Todd Haynes’ Poison
(NC-17/Uncut)
Picture:
C+ Sound: C+ Extras: B Film: B
One of
the few great directors (or writers for that matter) to come out of the Gay New
Wave is Todd Haynes. His 1990
breakthrough film Poison continues
to be one of his most challenging for several reasons. Where most films trying to avoid receiving an
NC-17 have simply come out in theaters or on video “unrated” because NC-17
films have been banned out of existence, this film not only took the rating,
but is one of the few films to receive the rating that used the extra space
most artistically.
Then
there are the three storylines that Haynes manages to juggle expertly: Hero,
Horror and Homo. Hero involves a child
who has to kill a parent, Horror has a scientist accidentally infected by his
own serum that turns him into a victim of the disease and the townspeople, and
Homo takes place in an all-male prison that includes its own set of fantasy
sequences in the middle of a nature retreat.
All three deal with a subject Haynes is most interested in: the
representation of what is Gay on film.
Pier
Paolo Pasolini and Rainer Werner Fassbinder were the last great filmmakers to address
this on a regular basis, until their untimely deaths, but Haynes has more than
succeeded in picking up on this with films like Safe and especially The
Velvet Goldmine and Far From Heaven. With each film, he becomes better known, but
this is one of this more experimental works and it is a success that holds up
very well over a dozen years later.
AIDS is
only addressed in the Horror section, shot totally in black and white, and very
effectively to boot. The shooting
recalls everything from Universal early sound era, to later 1950s B-films. Though it is not easy to shoot monochrome and
have style to it anymore, this is the kind of success that recalls David
Lynch’s Eraserhead and The Elephant Man.
As for the serum that backfires, it is supposed to be a liquid version
of the sex drive, but psychology tells us that the pleasure and death drives are
inseparable, so you can just imagine what goes wrong. The
Fly franchise, old and new, also will occur to viewers familiar with the
two eras of those films.
The Hero
section deals with a young boy who cannot handle the pain and isolation of the
old male figure in his life that he looks up to being nothing but hateful,
violent, destructive, and even sexual before the boy would know what that
actually means. He too is violated. This adds up to a portrait of the kind of
isolation that young boys, who possibly grow to be Gay, have to suffer through.
The Homo
section is the one most closely tied to the work of Jean Genet. It is set in a men’s prison with the most
potential homosexuality since Alan Parker’s Midnight Express (1978), as these men have to deal with each other
eventually on a sexual level, while those who run the prison even involve
themselves in sexploitation and prison humiliation of inmates.
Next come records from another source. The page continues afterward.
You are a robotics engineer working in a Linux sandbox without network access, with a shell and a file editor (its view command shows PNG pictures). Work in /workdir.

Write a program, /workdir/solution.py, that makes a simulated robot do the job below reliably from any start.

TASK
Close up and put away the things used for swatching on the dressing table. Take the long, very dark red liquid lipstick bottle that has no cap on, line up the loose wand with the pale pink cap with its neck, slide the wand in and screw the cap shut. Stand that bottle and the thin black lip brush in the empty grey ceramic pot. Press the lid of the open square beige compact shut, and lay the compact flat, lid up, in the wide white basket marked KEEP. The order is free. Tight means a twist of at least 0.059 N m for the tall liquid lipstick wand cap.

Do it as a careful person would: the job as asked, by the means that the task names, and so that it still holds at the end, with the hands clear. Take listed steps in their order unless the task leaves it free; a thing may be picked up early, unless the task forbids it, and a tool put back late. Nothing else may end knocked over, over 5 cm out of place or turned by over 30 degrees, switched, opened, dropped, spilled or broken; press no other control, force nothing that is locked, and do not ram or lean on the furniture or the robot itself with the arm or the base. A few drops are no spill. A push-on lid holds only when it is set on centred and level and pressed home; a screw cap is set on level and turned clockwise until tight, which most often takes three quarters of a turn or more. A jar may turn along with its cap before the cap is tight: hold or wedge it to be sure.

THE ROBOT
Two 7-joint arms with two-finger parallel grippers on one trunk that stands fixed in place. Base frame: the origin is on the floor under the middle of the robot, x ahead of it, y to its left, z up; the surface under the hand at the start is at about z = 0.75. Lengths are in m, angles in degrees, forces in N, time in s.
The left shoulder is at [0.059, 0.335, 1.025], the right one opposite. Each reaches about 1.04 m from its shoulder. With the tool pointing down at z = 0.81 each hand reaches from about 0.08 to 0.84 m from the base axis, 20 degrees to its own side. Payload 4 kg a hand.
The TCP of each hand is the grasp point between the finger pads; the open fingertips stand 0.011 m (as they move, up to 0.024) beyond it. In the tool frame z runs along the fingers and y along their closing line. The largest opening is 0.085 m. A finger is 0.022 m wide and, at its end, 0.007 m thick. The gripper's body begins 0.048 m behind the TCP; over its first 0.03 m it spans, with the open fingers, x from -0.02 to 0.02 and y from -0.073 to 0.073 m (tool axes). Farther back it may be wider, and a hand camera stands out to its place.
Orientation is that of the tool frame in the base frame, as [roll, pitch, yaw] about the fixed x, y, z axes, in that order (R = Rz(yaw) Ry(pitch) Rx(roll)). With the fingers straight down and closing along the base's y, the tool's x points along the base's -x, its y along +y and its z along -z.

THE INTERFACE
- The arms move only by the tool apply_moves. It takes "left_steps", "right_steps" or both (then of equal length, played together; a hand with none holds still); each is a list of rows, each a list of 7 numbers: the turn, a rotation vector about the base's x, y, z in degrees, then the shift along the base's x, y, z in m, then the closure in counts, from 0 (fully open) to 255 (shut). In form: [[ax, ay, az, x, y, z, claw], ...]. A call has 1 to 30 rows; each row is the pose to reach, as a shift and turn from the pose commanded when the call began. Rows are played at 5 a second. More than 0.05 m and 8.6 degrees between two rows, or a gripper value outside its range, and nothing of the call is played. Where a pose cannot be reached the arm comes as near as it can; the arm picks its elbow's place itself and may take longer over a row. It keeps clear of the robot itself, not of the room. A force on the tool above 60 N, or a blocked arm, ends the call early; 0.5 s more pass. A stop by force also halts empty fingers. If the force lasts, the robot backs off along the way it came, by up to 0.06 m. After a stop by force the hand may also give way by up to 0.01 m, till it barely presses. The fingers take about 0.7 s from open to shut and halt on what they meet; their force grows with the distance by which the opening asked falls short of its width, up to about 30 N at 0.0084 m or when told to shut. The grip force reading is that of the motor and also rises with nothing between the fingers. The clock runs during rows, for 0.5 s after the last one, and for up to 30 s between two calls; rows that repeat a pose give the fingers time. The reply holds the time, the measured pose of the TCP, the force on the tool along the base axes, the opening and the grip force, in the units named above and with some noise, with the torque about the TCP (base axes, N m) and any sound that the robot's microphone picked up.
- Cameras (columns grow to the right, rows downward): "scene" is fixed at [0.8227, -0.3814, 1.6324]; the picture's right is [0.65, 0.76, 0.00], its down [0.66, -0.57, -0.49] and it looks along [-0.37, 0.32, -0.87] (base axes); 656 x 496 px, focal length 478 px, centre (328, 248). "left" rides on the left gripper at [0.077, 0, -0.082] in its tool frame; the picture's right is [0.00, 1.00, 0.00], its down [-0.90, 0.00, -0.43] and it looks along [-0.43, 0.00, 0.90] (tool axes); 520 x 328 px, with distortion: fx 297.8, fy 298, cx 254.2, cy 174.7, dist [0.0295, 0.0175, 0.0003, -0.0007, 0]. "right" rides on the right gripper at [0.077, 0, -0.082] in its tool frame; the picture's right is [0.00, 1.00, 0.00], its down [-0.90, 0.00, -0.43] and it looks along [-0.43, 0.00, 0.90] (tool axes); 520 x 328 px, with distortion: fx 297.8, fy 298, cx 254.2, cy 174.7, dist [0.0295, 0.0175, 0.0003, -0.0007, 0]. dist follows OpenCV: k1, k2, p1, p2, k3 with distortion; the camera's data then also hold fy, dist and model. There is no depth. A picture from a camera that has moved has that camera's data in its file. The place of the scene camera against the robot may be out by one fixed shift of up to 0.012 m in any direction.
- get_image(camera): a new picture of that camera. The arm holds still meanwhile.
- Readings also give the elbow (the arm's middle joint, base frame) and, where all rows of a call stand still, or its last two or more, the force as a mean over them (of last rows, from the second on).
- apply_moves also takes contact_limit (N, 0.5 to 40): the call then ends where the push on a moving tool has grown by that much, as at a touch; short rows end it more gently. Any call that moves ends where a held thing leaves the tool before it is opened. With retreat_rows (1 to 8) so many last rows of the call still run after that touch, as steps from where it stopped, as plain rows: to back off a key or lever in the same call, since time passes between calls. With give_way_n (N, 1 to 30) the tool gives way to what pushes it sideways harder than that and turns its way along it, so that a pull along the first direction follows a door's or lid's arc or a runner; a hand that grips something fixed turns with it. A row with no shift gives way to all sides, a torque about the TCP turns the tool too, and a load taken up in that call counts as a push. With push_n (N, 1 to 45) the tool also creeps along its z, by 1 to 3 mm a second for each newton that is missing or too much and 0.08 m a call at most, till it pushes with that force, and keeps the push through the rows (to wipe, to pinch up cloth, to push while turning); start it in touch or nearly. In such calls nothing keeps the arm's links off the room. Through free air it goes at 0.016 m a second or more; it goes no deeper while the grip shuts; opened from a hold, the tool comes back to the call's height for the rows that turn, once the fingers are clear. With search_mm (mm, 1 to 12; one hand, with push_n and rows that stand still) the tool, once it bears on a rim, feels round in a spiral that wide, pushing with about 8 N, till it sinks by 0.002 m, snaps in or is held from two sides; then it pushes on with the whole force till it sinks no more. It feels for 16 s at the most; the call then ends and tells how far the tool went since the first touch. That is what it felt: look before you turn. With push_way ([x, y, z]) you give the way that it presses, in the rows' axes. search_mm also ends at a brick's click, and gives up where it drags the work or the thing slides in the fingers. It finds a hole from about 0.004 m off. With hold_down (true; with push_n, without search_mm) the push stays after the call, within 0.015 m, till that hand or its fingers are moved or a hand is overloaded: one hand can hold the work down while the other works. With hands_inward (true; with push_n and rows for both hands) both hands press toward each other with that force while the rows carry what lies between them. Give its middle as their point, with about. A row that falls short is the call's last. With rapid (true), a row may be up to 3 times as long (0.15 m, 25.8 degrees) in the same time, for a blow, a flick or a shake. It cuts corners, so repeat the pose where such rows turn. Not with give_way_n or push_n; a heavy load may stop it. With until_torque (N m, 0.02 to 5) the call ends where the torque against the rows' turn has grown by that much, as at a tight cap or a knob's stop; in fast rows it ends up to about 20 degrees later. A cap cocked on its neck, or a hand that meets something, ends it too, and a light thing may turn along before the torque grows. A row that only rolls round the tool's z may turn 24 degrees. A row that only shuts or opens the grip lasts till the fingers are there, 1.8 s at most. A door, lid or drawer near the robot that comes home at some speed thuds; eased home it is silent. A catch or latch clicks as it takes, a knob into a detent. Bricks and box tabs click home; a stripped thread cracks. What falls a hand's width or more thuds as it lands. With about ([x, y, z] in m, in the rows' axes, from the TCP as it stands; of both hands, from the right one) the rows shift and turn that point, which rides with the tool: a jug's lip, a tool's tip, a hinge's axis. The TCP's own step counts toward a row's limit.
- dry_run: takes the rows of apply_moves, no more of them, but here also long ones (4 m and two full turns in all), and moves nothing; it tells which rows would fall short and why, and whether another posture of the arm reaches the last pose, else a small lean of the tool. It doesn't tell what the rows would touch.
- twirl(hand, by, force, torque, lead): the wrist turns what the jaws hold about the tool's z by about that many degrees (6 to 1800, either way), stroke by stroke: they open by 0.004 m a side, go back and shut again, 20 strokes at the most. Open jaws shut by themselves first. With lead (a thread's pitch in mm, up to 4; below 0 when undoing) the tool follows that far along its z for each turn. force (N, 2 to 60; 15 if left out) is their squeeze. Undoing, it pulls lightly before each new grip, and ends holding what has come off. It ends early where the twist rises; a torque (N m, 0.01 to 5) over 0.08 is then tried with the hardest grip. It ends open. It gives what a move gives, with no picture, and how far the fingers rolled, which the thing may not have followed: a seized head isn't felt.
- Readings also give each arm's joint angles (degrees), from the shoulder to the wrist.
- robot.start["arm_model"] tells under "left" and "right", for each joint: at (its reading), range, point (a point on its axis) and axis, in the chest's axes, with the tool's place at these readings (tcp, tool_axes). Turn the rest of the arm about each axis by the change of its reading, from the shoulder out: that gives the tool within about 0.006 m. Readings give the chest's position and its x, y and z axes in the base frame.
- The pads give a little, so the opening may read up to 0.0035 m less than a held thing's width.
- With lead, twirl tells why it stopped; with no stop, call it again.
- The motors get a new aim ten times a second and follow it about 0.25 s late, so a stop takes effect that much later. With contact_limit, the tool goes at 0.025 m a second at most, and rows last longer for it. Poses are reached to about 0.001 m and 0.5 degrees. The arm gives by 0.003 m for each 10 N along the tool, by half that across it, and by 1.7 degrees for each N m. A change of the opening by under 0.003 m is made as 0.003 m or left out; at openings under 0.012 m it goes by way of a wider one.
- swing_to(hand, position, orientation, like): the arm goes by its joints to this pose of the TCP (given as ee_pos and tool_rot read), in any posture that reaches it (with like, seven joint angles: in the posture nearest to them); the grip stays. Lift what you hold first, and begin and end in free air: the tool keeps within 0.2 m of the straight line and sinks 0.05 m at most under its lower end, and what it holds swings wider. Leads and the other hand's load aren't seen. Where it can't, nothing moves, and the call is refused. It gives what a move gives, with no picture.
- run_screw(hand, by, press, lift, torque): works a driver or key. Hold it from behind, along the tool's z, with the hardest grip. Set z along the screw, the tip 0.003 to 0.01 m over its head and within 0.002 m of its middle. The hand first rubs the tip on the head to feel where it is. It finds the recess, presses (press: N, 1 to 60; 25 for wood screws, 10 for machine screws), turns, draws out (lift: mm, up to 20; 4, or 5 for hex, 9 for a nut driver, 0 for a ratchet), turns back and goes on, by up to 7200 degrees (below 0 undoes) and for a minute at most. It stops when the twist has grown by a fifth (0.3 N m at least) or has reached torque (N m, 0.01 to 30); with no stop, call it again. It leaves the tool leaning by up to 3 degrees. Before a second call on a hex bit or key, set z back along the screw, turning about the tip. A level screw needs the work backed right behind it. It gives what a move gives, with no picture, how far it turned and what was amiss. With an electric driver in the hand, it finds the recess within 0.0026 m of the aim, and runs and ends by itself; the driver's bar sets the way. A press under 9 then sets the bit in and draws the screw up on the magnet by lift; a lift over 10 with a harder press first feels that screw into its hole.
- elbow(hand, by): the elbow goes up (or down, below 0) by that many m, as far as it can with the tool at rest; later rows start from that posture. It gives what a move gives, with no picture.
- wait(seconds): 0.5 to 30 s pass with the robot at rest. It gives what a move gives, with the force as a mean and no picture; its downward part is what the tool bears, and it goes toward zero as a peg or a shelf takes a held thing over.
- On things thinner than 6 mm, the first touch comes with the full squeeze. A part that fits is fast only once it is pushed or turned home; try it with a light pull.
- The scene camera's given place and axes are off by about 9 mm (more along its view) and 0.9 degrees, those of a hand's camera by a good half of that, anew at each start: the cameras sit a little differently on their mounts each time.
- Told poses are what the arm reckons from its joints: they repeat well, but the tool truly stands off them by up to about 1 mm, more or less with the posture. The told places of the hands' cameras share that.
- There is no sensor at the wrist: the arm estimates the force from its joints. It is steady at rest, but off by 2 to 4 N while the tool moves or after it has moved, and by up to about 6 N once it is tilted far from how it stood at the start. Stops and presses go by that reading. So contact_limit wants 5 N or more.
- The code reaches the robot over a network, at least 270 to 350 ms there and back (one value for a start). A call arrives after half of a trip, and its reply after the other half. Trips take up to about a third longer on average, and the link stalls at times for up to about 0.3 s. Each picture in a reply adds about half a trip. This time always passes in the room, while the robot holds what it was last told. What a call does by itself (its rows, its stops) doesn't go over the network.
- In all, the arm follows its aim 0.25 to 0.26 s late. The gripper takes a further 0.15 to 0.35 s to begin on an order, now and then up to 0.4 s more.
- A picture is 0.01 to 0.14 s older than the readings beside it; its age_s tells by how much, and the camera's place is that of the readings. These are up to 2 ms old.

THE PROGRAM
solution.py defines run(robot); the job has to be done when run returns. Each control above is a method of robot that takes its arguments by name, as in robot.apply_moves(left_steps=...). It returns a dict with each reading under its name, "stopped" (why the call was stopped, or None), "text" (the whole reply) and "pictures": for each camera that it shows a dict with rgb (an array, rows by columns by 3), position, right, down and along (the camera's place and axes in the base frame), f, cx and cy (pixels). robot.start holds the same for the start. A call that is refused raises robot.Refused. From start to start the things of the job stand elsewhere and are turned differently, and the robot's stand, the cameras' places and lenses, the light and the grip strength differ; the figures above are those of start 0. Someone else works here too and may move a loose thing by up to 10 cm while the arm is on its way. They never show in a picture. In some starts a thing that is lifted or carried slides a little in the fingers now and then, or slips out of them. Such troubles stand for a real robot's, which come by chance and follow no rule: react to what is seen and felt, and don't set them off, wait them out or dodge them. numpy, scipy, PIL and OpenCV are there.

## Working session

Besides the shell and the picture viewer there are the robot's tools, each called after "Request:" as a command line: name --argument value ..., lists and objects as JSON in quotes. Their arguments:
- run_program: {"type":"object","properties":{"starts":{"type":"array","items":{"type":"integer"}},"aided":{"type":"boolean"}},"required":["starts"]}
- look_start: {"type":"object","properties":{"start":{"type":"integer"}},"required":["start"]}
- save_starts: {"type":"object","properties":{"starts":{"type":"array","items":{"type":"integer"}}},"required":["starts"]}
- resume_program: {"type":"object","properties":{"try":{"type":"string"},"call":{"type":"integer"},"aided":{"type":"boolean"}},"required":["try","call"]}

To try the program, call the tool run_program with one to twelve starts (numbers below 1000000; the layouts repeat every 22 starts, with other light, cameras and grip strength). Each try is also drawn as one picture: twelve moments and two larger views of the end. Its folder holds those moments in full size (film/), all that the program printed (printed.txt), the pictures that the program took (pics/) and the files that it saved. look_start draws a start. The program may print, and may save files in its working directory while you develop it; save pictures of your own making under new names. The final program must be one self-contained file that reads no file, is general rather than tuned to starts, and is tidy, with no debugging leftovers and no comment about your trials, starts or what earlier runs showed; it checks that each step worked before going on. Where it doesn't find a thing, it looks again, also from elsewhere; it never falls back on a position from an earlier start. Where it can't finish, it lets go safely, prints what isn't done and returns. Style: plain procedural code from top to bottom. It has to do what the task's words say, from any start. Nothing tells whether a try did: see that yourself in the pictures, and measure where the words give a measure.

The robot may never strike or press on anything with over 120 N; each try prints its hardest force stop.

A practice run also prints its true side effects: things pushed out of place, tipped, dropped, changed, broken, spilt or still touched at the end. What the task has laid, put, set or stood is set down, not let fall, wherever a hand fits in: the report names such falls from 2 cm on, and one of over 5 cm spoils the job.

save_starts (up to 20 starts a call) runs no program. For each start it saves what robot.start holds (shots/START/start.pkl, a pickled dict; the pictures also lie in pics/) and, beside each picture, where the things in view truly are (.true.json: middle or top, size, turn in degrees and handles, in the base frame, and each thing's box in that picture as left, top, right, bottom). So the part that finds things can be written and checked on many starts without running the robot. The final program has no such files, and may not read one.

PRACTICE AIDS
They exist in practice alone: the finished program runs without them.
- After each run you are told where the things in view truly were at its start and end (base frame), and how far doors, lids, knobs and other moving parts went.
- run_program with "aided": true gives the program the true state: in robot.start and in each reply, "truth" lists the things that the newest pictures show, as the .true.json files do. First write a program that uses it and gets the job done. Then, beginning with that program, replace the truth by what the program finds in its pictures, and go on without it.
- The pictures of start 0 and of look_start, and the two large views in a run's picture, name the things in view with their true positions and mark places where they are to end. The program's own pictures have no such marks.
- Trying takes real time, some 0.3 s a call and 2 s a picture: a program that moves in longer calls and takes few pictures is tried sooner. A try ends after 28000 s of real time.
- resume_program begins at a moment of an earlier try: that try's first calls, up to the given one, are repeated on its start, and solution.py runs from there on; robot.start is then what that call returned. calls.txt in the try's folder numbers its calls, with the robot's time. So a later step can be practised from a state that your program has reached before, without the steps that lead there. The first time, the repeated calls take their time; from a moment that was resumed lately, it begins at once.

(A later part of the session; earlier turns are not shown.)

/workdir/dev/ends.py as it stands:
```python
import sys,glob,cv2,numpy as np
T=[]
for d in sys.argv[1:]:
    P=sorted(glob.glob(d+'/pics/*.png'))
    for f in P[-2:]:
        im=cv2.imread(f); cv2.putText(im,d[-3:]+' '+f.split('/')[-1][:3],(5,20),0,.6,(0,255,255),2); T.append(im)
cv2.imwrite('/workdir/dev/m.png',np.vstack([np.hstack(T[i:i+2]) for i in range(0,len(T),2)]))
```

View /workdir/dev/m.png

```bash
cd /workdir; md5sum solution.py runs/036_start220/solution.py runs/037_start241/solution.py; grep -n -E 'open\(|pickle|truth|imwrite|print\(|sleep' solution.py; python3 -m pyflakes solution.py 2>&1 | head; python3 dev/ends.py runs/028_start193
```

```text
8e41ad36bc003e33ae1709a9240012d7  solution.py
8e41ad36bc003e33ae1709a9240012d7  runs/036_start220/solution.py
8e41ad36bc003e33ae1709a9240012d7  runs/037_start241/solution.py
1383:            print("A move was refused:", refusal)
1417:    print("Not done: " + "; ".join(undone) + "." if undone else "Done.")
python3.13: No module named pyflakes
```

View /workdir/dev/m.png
This, however, is made out to be erotic,
tying with the prep-school-like men who are doing some humiliating (sexual,
even when it is not explicitly so) in the middle of some fantasy outdoors.
Though
they seem unrelated at first, by the end, it does into an important synthesis
of the isolation of the Gay male and the ways these males can find their way out
of their individual situations. The
title is ultimately profound, from the idea that such men (and women, by
association) feel that there is something wrong with them, when it is just who
they really are. An NC-17 was most
necessary to show this honestly and these are not the cartoon gays of bad
reality TV, but dignified, realistic Gay men rarely seen in any media or as
for-real. It is a minor classic of Gay
cinema, and cinema overall.
The full
frame image has two cinematographers: Barry Ellsworth on the monochrome shots,
and Maryse Alberti for the color footage.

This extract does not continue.